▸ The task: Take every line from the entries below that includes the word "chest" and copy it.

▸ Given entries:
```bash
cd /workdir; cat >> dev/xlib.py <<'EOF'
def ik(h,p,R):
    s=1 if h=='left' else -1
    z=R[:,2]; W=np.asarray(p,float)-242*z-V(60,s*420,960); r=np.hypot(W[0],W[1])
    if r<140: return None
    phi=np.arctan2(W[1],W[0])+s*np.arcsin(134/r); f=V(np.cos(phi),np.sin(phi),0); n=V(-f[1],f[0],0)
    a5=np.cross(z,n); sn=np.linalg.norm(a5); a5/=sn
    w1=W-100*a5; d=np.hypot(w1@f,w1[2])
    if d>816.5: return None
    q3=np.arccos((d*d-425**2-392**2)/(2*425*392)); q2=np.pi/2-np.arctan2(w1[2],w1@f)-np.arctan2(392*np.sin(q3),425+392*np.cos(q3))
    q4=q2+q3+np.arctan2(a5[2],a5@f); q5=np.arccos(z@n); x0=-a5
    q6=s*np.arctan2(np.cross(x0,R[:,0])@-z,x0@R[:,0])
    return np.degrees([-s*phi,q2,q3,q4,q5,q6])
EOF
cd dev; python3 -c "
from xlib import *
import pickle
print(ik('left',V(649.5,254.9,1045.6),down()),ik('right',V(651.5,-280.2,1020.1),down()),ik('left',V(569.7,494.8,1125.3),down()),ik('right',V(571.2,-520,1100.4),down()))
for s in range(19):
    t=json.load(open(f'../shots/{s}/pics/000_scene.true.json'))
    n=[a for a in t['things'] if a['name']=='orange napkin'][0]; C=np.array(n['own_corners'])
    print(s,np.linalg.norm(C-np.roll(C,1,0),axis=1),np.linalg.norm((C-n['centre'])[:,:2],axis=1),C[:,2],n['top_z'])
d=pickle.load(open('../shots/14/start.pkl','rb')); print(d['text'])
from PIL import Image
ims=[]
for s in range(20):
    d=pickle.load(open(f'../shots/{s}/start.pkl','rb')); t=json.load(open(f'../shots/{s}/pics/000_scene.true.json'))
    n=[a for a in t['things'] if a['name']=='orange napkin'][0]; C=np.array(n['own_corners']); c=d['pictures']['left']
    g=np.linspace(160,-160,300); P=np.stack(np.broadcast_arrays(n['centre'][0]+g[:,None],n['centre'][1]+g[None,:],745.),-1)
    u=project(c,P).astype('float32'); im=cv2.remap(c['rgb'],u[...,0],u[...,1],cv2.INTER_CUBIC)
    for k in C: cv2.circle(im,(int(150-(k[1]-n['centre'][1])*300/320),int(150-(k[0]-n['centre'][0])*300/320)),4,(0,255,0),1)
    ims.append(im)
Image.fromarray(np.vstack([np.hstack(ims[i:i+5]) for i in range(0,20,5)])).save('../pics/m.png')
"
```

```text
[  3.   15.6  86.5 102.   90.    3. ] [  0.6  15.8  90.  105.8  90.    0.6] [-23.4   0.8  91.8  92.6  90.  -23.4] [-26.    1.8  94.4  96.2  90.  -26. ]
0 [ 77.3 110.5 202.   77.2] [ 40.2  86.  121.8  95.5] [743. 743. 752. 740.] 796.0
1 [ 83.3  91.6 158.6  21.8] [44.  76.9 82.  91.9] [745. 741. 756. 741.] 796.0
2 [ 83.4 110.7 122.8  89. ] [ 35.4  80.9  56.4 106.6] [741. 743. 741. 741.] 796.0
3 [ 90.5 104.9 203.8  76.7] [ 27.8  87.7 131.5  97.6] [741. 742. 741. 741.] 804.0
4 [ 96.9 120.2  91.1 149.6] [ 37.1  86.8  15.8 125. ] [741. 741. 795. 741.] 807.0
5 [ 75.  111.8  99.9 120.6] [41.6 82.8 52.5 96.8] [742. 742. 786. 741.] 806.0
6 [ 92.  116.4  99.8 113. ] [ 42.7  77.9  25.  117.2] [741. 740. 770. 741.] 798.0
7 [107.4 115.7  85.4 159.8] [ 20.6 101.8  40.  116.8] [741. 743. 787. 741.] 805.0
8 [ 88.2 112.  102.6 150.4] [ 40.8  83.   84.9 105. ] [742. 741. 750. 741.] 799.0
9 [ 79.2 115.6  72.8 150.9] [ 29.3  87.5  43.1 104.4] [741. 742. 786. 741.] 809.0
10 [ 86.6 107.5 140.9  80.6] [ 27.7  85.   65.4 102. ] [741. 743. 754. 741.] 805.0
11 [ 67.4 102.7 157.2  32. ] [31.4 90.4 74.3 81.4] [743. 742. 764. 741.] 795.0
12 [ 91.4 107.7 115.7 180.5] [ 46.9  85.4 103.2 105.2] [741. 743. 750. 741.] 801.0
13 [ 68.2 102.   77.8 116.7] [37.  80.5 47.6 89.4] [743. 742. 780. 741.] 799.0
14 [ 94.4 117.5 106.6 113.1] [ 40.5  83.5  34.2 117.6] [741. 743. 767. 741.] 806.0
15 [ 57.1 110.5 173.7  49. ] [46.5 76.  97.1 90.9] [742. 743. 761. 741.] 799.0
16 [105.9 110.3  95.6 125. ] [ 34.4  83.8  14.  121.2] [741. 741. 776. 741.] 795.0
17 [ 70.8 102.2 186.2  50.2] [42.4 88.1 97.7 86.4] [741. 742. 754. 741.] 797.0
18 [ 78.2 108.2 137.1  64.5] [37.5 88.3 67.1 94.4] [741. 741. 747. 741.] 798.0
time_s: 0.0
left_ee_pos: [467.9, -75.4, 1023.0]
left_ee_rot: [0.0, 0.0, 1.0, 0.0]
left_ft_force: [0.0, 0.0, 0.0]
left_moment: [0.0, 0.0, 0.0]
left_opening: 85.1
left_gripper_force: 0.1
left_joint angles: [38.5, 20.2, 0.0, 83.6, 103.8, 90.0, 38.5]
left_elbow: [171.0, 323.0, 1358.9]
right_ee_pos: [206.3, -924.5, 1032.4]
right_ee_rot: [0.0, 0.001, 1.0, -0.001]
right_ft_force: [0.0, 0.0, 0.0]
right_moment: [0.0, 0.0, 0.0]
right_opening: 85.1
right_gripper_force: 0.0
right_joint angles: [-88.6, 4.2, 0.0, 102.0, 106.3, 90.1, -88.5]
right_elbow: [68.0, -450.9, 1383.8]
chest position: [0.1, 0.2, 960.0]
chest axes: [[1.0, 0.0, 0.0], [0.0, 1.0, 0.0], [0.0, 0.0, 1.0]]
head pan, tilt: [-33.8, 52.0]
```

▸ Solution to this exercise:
chest position: [0.1, 0.2, 960.0]
chest axes: [[1.0, 0.0, 0.0], [0.0, 1.0, 0.0], [0.0, 0.0, 1.0]]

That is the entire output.